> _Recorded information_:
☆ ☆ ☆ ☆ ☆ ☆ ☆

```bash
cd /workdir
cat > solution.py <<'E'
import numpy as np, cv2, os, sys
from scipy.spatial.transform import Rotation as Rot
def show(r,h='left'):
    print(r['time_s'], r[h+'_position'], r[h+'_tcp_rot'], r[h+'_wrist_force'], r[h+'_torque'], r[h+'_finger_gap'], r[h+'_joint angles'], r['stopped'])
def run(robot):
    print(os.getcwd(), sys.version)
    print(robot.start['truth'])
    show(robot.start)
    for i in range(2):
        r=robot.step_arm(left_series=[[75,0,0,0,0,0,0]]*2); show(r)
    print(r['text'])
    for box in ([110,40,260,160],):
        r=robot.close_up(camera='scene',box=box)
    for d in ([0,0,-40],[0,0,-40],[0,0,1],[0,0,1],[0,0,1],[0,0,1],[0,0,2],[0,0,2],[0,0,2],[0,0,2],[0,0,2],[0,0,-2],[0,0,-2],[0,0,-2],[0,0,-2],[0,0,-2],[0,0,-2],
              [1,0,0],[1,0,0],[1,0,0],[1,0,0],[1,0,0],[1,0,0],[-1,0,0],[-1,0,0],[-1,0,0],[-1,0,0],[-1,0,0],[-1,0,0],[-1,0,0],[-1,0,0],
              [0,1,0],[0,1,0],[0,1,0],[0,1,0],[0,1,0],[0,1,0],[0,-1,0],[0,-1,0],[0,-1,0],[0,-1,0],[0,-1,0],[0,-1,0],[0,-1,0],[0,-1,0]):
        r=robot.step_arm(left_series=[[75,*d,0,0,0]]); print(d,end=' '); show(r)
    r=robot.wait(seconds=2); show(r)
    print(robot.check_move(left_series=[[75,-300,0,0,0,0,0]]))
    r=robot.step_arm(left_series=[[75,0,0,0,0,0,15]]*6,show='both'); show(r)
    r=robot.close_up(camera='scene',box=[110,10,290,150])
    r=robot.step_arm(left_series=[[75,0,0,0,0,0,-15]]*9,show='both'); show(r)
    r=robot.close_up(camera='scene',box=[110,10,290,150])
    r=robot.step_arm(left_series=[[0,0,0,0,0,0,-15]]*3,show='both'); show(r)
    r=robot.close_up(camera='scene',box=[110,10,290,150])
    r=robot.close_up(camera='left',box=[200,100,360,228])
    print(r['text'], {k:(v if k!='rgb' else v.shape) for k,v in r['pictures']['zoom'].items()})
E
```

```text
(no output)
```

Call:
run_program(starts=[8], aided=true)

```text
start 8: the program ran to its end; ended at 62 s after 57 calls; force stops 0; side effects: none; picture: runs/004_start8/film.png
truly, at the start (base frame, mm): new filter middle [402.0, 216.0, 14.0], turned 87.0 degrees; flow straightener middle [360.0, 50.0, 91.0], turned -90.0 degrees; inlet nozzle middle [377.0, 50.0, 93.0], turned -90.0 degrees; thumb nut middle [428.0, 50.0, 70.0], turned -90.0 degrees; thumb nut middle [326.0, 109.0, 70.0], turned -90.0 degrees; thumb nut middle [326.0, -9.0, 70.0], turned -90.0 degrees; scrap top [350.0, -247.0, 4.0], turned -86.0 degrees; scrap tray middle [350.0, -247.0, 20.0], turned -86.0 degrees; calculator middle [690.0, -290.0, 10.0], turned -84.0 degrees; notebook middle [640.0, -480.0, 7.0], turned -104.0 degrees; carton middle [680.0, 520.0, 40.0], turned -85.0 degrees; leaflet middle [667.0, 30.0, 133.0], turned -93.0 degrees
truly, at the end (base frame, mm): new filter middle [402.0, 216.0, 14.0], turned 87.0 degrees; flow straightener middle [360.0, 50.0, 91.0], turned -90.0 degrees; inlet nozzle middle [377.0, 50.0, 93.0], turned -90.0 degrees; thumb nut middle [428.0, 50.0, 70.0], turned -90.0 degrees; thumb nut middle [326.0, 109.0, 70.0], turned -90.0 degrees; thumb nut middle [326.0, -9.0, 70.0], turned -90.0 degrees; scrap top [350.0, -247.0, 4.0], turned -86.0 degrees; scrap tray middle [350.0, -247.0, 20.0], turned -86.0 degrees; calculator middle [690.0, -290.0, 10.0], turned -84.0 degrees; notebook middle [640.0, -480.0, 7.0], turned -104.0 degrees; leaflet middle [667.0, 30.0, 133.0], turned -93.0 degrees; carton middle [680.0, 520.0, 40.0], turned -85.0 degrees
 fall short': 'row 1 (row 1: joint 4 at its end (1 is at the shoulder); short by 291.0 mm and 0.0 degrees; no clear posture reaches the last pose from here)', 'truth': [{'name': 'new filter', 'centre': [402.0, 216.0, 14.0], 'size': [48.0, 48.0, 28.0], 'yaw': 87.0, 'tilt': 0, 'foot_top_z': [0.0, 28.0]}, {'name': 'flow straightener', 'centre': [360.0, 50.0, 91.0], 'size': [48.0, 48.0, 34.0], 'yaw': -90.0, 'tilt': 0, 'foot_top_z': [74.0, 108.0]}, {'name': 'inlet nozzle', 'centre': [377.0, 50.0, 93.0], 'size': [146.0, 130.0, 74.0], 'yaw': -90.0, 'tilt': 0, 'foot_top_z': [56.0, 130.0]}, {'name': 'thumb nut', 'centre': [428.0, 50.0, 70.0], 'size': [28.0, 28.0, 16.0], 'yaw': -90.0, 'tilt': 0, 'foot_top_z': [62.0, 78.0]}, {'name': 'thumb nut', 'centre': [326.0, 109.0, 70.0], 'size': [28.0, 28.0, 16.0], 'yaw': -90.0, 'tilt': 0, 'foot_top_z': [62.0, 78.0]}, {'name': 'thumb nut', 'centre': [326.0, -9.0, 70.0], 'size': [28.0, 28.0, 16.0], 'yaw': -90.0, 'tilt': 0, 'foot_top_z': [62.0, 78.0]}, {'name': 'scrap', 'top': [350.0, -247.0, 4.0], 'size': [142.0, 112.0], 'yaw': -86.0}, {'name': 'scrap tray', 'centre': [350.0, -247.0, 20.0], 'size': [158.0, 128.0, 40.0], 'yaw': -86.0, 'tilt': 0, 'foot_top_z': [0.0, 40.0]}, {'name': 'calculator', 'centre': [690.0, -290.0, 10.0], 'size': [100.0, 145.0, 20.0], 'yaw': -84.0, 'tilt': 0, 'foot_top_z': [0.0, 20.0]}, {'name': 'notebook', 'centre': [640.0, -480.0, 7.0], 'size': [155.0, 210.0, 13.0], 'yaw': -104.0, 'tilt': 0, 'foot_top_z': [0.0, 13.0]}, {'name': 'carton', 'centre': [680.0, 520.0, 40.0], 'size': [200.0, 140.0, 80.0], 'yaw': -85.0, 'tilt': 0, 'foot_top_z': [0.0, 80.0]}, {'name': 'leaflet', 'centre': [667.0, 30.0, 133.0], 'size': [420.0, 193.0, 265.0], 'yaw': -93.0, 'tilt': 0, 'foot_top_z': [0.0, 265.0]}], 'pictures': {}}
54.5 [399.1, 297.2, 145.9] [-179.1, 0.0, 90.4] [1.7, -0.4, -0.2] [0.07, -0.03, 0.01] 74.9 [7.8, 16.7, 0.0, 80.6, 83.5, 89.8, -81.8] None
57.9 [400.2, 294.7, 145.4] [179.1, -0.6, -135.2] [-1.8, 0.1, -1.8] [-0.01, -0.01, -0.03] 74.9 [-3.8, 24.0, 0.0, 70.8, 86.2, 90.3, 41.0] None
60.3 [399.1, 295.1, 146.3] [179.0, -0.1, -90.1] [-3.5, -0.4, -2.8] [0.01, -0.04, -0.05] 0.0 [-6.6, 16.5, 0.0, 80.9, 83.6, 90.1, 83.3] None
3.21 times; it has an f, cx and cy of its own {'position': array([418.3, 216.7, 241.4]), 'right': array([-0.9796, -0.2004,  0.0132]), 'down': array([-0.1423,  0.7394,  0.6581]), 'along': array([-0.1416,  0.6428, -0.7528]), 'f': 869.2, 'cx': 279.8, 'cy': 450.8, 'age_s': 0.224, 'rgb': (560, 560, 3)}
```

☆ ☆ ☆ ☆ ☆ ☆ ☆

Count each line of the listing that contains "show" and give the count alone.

8